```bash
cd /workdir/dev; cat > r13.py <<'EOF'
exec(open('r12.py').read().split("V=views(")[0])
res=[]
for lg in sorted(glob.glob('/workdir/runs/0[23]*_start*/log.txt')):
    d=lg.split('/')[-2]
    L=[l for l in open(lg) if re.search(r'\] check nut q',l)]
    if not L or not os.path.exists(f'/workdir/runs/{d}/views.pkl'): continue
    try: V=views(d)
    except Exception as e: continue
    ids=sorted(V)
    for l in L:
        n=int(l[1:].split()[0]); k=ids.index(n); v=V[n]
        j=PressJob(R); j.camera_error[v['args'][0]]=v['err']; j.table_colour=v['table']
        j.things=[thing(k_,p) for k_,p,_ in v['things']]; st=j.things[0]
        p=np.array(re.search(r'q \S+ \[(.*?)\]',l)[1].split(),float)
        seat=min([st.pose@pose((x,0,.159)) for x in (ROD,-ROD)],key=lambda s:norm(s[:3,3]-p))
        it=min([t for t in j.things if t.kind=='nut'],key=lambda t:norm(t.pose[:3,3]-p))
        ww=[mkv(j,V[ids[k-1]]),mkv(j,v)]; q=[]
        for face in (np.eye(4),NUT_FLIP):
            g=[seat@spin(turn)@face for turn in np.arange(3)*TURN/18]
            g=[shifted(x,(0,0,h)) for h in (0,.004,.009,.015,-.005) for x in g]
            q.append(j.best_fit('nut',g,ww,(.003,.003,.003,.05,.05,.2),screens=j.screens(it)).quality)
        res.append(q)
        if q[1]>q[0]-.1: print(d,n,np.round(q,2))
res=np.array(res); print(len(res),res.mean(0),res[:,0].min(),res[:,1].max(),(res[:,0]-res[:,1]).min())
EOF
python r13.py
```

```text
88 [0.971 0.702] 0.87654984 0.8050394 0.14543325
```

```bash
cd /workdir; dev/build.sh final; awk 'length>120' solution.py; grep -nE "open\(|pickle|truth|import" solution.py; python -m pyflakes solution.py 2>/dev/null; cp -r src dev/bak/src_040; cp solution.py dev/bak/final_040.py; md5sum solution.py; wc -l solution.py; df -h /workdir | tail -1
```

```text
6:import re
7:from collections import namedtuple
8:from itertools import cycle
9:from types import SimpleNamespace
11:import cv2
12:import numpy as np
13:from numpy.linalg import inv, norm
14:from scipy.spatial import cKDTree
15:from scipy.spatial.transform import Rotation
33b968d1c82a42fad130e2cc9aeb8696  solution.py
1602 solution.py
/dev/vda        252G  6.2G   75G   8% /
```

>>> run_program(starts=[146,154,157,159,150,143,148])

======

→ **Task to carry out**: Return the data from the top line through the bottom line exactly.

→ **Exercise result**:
```bash
cd /workdir/dev; cat > r13.py <<'EOF'
exec(open('r12.py').read().split("V=views(")[0])
res=[]
for lg in sorted(glob.glob('/workdir/runs/0[23]*_start*/log.txt')):
    d=lg.split('/')[-2]
    L=[l for l in open(lg) if re.search(r'\] check nut q',l)]
    if not L or not os.path.exists(f'/workdir/runs/{d}/views.pkl'): continue
    try: V=views(d)
    except Exception as e: continue
    ids=sorted(V)
    for l in L:
        n=int(l[1:].split()[0]); k=ids.index(n); v=V[n]
        j=PressJob(R); j.camera_error[v['args'][0]]=v['err']; j.table_colour=v['table']
        j.things=[thing(k_,p) for k_,p,_ in v['things']]; st=j.things[0]
        p=np.array(re.search(r'q \S+ \[(.*?)\]',l)[1].split(),float)
        seat=min([st.pose@pose((x,0,.159)) for x in (ROD,-ROD)],key=lambda s:norm(s[:3,3]-p))
        it=min([t for t in j.things if t.kind=='nut'],key=lambda t:norm(t.pose[:3,3]-p))
        ww=[mkv(j,V[ids[k-1]]),mkv(j,v)]; q=[]
        for face in (np.eye(4),NUT_FLIP):
            g=[seat@spin(turn)@face for turn in np.arange(3)*TURN/18]
            g=[shifted(x,(0,0,h)) for h in (0,.004,.009,.015,-.005) for x in g]
            q.append(j.best_fit('nut',g,ww,(.003,.003,.003,.05,.05,.2),screens=j.screens(it)).quality)
        res.append(q)
        if q[1]>q[0]-.1: print(d,n,np.round(q,2))
res=np.array(res); print(len(res),res.mean(0),res[:,0].min(),res[:,1].max(),(res[:,0]-res[:,1]).min())
EOF
python r13.py
```

```text
88 [0.971 0.702] 0.87654984 0.8050394 0.14543325
```

```bash
cd /workdir; dev/build.sh final; awk 'length>120' solution.py; grep -nE "open\(|pickle|truth|import" solution.py; python -m pyflakes solution.py 2>/dev/null; cp -r src dev/bak/src_040; cp solution.py dev/bak/final_040.py; md5sum solution.py; wc -l solution.py; df -h /workdir | tail -1
```

```text
6:import re
7:from collections import namedtuple
8:from itertools import cycle
9:from types import SimpleNamespace
11:import cv2
12:import numpy as np
13:from numpy.linalg import inv, norm
14:from scipy.spatial import cKDTree
15:from scipy.spatial.transform import Rotation
33b968d1c82a42fad130e2cc9aeb8696  solution.py
1602 solution.py
/dev/vda        252G  6.2G   75G   8% /
```

>>> run_program(starts=[146,154,157,159,150,143,148])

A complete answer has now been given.